The other 15 students turned away or exchanged uncomfortable glances with their friends.

Fifteen minutes later, the white faced students poured out of the lounge and back to their rooms in the dimly lit residence hallways.
“That was so disturbing… I can’t even,” stammered one girl to her friend.

“Will you go with me to get tested?” one man asks his girlfriend. “I don’t like needles.”
It was a typical session of Wellness Jeopardy as put on by the University of New Brunswick Student Health Center, where a nurse and a dietician test student’s knowledge on health, with topics including eating, exercise, stress and sex.
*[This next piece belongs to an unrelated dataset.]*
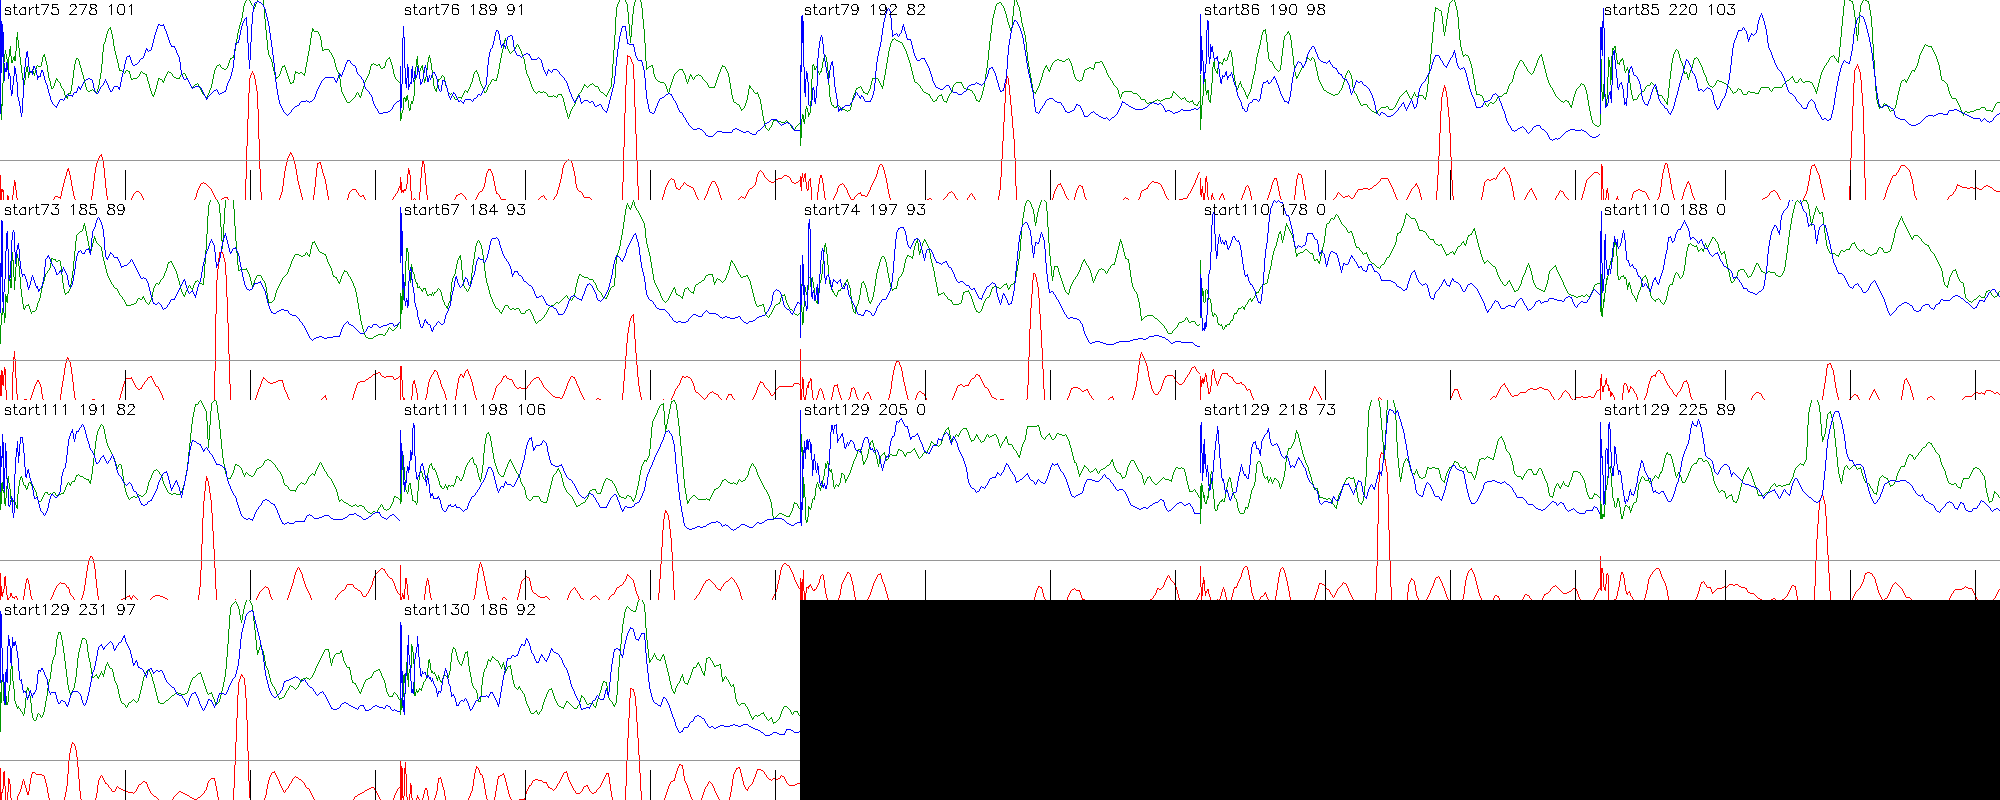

This session was horrified to learn that you could contract herpes and genital warts even if you use a condom, as it is transmitted through skin-to-skin contact, not through fluids.
I knew this from grade 7 sex-ed, but why didn’t the other students know this already? Is this fundamental information that sexual active university students should know? Overall, it seems people our age are rather ignorant towards sex and its risks.
We grew up hearing talk about the birds and the bees, and there was this idea that sex talks occurred between parent and child once they came of age. This is what many of us were expecting, and we were surprised when this never came.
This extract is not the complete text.